Late in February, President Kennedy reacted to the warnings of revolt by introducing a voting rights bill. His decision came so unexpectedly that Lee White and others stayed up all night drafting the legislation. The bill, hustled up to Congress with a written message, attracted modest applause at best. Liberal Republicans said their legislation was much better. Disappointed civil rights leaders suggested that it was a narrow and limited afterthought, albeit a worthy one. Even those who had basked in the glow of the Lincoln's Birthday reception could not bring themselves to praise the initiative with much enthusiasm. President Kennedy, bound by his own inclinations and by the Southerners of his party, had worked himself into a corner where on all sides he received less criticism for doing nothing substantive in civil rights than for doing a little bit.

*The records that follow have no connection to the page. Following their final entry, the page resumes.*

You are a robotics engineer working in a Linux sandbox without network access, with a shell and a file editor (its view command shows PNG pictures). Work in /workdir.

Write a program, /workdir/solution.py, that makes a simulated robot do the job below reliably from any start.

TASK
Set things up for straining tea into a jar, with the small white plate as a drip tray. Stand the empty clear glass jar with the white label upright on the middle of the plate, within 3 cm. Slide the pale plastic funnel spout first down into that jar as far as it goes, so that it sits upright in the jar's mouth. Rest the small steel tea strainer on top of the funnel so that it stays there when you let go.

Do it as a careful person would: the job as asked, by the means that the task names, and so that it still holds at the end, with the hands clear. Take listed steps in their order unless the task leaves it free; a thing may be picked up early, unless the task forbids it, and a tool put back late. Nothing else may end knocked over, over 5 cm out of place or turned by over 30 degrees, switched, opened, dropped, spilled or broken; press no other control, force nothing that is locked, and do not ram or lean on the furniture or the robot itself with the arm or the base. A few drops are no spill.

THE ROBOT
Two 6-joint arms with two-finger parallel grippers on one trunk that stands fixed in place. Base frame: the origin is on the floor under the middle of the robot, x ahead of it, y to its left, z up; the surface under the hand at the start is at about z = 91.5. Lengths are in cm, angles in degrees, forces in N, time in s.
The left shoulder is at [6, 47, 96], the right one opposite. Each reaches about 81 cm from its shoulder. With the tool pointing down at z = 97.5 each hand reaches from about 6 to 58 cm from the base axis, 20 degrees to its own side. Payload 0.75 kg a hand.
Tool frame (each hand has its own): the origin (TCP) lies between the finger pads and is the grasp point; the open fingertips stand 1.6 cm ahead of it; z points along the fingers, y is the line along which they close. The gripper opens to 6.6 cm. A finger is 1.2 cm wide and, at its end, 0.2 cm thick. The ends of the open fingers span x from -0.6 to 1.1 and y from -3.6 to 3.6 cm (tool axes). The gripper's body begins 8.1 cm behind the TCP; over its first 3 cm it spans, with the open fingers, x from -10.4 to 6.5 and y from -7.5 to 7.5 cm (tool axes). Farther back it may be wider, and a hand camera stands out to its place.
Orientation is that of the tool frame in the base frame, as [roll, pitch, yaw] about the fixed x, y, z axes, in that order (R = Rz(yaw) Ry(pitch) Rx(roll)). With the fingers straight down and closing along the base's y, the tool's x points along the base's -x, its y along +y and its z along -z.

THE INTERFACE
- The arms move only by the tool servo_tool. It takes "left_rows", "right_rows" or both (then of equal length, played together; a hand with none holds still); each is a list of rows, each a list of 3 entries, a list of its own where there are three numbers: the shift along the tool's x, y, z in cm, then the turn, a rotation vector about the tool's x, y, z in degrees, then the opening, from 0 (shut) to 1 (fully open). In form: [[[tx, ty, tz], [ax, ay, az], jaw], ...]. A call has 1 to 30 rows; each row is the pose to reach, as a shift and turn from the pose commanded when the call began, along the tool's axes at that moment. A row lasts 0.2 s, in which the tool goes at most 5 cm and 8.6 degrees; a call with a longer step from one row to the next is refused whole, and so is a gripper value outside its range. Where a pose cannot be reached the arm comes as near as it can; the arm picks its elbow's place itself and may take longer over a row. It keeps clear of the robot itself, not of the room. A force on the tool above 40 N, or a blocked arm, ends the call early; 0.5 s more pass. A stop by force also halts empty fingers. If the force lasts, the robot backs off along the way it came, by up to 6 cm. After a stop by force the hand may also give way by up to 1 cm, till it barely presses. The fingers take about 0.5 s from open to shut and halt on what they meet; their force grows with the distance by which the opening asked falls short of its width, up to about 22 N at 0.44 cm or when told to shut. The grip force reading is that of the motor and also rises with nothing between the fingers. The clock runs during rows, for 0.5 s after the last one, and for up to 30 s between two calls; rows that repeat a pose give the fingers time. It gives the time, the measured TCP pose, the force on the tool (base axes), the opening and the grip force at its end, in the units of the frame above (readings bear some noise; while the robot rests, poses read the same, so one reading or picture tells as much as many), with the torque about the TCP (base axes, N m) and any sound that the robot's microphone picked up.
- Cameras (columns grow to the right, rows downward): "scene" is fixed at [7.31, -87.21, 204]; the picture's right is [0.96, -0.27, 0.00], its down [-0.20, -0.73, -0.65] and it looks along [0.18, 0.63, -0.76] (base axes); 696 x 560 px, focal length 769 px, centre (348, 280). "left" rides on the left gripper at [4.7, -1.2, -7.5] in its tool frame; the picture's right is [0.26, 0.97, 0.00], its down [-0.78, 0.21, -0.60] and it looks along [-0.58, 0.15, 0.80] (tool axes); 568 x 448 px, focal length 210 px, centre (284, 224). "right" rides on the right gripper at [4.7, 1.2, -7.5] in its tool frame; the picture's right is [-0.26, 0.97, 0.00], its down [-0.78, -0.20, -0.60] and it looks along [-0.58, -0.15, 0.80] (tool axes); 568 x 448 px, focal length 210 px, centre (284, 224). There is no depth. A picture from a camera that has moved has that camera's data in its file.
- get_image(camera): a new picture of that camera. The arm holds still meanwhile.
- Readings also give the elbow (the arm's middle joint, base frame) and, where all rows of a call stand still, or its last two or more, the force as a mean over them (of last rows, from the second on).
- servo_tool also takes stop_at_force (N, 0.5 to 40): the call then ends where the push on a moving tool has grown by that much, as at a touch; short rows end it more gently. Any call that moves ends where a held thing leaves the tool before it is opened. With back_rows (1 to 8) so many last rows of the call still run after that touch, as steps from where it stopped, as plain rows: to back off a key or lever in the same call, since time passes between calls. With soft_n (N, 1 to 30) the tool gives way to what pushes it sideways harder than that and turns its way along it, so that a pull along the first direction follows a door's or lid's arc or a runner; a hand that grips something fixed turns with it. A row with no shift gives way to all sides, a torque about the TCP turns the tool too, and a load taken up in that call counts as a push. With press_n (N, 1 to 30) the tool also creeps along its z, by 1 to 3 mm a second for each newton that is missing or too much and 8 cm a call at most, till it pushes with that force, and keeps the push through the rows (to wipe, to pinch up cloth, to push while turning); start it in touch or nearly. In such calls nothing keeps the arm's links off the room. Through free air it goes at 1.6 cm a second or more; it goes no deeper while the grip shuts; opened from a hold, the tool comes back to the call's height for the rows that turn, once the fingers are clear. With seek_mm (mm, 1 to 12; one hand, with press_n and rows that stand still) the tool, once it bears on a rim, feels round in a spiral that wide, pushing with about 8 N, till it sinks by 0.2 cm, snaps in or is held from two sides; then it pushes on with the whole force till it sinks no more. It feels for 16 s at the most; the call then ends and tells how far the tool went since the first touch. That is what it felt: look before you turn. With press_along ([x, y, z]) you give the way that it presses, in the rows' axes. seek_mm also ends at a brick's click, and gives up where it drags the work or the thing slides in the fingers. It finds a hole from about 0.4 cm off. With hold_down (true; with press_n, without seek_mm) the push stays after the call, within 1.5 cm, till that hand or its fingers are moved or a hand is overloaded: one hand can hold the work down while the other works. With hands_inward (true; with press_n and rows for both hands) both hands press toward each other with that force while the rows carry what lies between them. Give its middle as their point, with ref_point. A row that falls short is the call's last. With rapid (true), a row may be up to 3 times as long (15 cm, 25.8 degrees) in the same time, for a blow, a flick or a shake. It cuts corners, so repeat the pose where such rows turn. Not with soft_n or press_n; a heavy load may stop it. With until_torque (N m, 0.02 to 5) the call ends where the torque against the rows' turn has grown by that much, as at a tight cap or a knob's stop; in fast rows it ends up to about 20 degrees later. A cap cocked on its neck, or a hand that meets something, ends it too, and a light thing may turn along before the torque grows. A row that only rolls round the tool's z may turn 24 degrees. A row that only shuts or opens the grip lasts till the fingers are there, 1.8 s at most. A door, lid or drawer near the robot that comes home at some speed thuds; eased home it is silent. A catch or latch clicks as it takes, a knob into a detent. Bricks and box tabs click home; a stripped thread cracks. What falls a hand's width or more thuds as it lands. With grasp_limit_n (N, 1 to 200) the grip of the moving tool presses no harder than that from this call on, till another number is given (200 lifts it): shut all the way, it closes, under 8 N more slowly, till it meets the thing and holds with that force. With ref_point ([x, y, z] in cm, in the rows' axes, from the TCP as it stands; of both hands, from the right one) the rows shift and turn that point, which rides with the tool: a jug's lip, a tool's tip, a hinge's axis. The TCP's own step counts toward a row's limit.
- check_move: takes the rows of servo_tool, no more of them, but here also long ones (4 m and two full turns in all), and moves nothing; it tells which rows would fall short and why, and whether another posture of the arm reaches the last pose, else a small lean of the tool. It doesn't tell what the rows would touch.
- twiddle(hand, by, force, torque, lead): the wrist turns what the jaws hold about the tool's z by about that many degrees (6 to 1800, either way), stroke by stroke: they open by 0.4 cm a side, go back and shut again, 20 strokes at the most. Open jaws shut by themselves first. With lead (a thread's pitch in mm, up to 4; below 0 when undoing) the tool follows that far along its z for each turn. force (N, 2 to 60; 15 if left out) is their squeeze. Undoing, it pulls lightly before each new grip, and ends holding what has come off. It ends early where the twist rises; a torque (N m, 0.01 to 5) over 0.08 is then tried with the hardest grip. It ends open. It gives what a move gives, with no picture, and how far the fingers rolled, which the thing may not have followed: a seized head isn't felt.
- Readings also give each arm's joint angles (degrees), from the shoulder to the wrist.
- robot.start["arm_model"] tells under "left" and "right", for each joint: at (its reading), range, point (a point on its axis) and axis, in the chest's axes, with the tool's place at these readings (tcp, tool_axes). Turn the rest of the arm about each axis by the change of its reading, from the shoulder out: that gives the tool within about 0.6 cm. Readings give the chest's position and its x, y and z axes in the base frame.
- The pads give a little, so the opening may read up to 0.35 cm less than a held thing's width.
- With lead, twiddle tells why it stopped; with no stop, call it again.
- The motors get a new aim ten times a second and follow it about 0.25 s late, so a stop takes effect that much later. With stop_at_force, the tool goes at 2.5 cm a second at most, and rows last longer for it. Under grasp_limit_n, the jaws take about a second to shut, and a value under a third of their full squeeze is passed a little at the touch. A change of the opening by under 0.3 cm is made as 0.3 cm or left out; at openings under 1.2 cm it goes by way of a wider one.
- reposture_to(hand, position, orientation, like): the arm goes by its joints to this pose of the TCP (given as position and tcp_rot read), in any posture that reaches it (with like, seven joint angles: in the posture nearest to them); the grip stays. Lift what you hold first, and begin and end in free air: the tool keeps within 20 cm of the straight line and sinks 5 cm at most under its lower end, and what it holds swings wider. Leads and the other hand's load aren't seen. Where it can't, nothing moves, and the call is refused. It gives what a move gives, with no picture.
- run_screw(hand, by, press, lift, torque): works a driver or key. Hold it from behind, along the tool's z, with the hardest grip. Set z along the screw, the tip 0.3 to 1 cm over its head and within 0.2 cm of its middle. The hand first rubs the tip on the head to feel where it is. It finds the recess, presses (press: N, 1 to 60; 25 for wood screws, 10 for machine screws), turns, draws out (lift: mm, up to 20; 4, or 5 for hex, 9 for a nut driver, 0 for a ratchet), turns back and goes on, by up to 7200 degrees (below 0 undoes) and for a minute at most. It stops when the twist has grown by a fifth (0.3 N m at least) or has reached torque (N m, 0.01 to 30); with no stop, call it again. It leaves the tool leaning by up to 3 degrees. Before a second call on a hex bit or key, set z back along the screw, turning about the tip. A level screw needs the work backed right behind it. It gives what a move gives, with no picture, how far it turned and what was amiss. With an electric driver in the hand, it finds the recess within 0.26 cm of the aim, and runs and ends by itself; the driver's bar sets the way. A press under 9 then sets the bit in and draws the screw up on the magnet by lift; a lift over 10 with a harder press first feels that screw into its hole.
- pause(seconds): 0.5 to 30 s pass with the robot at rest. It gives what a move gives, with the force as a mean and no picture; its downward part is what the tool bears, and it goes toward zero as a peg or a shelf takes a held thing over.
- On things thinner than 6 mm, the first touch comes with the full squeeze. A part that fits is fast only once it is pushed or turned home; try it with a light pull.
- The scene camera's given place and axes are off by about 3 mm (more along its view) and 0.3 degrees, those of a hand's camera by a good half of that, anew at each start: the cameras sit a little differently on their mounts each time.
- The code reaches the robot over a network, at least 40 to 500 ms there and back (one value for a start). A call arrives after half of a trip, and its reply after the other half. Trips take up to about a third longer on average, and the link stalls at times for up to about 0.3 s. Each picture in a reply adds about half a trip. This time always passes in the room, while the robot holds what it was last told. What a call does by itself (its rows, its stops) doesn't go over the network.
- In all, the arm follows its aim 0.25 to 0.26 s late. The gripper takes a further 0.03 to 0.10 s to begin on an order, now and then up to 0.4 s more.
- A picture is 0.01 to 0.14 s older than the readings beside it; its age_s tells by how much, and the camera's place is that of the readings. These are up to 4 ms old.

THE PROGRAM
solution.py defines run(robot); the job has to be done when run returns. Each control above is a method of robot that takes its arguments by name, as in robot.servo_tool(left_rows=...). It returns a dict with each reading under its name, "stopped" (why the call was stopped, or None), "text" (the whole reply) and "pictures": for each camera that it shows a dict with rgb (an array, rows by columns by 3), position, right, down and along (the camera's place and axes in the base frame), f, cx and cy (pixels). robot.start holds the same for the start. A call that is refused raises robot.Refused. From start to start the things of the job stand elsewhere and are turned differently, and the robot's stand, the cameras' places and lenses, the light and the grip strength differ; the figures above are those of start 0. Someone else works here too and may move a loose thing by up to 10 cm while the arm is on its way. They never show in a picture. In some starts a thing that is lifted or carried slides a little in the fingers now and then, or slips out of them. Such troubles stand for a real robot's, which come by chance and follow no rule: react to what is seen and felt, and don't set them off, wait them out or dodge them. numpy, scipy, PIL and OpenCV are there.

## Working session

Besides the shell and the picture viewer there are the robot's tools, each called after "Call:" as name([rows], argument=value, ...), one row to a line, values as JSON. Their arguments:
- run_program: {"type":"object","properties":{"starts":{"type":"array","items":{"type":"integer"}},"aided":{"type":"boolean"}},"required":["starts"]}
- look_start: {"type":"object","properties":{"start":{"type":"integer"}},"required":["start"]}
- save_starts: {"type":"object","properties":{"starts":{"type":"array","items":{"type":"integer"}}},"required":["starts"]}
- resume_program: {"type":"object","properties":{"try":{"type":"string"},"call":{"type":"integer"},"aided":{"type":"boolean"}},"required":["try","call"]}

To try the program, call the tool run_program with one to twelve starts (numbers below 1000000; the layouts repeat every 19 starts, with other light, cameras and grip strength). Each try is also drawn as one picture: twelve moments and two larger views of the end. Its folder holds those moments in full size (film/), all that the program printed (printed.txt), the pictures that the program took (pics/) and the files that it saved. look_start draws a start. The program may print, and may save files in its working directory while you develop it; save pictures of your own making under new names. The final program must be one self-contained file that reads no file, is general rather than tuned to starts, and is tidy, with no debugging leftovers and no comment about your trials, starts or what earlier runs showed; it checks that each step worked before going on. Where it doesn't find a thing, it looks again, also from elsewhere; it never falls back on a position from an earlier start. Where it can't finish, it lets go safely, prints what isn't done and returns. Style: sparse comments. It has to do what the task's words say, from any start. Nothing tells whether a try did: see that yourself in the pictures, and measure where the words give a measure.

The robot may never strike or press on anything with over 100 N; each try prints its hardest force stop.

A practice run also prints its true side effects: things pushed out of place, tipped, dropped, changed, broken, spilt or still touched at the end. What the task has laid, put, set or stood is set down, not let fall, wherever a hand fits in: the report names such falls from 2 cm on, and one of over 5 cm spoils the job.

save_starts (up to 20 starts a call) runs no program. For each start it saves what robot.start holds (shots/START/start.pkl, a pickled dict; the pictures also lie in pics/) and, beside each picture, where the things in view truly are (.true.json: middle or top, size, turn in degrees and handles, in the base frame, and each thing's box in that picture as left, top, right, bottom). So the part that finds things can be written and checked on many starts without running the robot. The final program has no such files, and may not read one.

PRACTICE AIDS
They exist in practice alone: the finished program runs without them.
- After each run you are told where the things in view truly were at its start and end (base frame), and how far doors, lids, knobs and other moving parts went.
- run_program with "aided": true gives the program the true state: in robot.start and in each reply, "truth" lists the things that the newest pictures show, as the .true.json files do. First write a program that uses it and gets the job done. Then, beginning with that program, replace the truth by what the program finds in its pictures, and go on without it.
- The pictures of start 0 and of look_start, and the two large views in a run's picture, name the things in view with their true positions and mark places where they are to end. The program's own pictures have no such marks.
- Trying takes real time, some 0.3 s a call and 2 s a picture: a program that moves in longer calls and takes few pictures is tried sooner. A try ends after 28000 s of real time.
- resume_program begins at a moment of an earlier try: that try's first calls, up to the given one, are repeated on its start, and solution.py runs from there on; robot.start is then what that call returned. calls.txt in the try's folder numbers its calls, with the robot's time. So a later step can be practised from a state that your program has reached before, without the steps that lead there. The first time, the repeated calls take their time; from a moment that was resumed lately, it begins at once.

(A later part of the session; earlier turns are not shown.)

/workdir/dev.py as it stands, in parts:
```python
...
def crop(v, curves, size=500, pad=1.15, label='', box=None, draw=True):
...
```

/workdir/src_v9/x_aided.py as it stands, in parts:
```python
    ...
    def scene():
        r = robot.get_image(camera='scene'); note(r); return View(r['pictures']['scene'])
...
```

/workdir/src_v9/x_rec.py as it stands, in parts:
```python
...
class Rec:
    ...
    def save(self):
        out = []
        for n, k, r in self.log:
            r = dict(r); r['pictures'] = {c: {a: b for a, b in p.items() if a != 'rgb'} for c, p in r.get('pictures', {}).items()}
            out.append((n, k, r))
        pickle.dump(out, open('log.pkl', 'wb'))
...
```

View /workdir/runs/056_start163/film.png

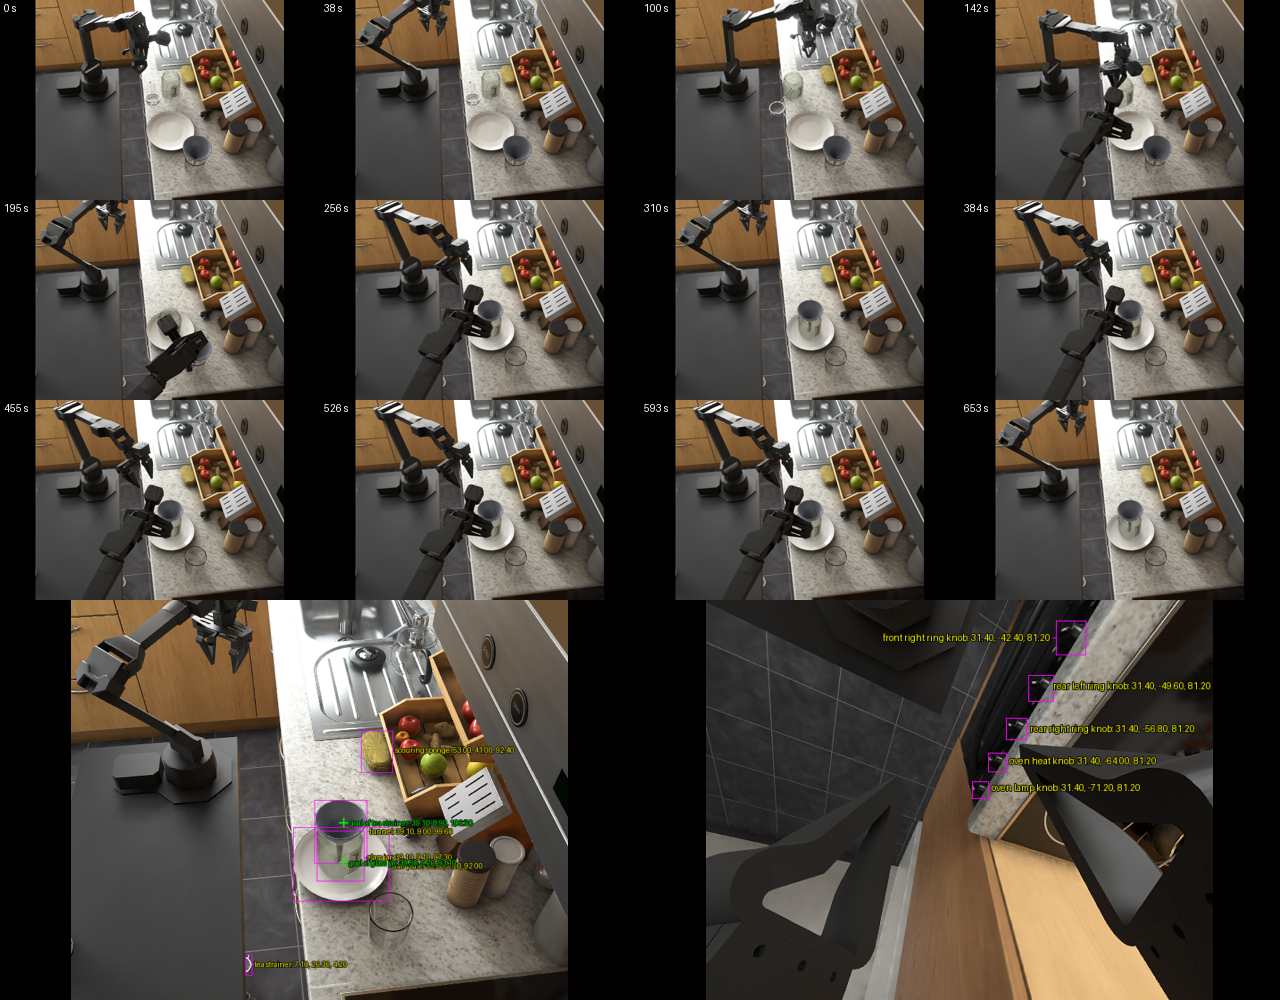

Governor Rockefeller seized the moment to attack Kennedy's civil rights record. At an NAACP rally in upstate New York, he proclaimed what Clarence Mitchell had been saying in private. Trenchantly, Rockefeller attacked Kennedy's much-publicized plan to make racial progress through presidential appointments, charging that the President's most critical appointments had been four Southern judges of well-known segregationist views. This pointed attack by a leading presidential rival for 1964 stimulated the only civil rights question at Kennedy's next press conference. The President replied by commending his four judges for “a remarkable job in fulfilling their oaths of office.” He compared them favorably with Eisenhower's appointments in the South, then moved on to a question about the Cuban missile crisis.